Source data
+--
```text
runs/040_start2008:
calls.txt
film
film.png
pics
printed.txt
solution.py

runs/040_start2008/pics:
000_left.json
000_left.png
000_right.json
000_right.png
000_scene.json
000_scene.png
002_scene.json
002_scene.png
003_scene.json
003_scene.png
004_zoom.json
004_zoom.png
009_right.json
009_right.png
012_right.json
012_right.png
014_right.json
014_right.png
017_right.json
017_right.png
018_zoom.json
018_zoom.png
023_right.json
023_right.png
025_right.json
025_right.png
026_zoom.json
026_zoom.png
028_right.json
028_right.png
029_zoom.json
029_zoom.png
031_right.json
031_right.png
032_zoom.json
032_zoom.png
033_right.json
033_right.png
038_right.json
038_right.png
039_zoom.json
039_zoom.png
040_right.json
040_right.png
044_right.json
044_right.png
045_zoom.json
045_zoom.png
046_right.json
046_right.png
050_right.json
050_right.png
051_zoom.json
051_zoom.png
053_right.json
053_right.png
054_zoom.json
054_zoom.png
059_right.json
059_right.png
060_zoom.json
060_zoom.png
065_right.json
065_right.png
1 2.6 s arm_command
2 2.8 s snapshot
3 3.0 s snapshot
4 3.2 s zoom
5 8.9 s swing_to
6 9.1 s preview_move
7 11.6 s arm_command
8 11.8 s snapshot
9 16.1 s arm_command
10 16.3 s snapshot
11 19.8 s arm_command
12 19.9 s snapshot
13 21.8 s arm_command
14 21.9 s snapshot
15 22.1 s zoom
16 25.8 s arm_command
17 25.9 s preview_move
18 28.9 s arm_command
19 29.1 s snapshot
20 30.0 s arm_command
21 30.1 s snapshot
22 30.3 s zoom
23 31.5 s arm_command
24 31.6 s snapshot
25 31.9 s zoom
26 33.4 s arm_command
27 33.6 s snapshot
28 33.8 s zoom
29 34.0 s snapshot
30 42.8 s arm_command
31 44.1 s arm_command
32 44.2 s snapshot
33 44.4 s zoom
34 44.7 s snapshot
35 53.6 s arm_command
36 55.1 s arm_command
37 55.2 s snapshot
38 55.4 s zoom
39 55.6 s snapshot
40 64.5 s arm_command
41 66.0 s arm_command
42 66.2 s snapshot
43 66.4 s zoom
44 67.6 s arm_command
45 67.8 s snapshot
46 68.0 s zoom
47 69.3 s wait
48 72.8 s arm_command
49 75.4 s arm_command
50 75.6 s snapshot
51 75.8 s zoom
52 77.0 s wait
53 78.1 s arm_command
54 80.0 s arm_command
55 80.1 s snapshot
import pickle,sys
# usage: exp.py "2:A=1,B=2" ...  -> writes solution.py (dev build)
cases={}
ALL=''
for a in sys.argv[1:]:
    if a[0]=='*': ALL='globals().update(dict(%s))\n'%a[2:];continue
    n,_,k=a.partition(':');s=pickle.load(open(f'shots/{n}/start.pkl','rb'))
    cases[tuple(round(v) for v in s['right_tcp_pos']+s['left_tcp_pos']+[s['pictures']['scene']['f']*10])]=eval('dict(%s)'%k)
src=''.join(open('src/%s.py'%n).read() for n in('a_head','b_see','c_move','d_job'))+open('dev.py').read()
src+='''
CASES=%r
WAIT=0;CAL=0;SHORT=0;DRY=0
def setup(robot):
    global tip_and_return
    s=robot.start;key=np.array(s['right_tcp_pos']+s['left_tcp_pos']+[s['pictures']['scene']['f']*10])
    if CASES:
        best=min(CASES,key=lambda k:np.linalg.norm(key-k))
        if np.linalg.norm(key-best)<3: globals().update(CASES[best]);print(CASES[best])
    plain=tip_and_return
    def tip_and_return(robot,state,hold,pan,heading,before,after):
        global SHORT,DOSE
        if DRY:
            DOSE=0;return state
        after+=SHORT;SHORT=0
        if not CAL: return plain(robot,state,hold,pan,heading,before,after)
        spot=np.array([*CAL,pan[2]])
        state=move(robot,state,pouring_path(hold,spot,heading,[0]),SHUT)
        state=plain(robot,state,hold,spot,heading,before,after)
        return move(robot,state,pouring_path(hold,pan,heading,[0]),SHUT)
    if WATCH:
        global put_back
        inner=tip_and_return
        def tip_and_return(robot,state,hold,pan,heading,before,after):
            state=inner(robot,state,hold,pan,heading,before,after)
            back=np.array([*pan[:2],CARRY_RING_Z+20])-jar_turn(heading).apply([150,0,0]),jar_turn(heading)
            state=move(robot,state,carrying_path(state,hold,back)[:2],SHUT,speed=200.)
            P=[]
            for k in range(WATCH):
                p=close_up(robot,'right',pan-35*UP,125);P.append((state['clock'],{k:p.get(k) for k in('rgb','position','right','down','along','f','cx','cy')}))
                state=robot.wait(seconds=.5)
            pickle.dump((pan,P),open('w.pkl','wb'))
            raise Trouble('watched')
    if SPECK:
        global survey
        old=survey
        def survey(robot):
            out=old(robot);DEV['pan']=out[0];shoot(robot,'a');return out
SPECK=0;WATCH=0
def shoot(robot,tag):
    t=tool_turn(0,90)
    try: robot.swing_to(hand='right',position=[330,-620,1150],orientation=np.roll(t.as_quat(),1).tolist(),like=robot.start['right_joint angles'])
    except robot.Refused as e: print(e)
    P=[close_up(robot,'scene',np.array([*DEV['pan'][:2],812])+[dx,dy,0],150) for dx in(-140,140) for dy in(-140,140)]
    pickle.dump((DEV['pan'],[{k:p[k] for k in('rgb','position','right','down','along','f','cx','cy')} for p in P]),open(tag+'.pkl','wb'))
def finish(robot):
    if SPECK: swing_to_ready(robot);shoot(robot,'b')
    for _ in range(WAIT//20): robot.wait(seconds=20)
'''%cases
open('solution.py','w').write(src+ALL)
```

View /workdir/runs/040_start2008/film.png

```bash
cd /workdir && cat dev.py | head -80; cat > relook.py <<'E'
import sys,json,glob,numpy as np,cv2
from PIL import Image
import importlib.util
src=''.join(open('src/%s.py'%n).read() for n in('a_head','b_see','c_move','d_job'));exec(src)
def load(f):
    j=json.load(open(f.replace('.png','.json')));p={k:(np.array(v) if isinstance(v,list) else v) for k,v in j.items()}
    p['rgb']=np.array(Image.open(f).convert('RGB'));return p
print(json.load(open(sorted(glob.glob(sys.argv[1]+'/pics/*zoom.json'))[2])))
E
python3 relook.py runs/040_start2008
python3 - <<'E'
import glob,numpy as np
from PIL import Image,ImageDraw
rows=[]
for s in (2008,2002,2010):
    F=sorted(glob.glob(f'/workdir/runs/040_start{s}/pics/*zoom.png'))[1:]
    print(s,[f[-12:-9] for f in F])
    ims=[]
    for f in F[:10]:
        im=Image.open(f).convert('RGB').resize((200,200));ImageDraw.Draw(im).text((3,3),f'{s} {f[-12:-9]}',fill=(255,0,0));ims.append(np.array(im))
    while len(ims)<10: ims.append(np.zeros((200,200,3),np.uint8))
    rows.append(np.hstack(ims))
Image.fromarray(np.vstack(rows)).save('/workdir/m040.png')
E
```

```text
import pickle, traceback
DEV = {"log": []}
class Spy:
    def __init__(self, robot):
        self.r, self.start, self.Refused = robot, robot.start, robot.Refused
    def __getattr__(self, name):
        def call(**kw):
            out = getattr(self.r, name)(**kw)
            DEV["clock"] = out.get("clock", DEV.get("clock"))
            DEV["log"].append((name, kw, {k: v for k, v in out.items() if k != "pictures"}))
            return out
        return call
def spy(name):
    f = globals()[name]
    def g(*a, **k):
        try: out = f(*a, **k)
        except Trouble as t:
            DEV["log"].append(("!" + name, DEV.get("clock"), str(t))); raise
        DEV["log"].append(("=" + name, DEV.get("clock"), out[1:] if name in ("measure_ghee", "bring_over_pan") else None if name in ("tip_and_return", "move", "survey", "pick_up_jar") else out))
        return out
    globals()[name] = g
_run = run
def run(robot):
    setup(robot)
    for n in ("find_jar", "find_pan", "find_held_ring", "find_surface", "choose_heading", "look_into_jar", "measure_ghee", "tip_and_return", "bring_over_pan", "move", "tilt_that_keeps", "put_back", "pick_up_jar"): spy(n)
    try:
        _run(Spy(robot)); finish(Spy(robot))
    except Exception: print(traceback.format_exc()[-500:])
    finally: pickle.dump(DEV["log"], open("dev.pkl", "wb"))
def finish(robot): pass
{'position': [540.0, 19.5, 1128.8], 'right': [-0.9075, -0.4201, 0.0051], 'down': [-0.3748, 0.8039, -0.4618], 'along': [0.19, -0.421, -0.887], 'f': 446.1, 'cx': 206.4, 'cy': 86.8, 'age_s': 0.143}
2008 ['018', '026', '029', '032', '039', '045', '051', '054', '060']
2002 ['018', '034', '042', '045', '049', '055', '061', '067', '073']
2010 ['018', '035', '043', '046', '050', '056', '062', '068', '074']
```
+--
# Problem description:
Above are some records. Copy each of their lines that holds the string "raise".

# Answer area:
            raise Trouble('watched')
            DEV["log"].append(("!" + name, DEV.get("clock"), str(t))); raise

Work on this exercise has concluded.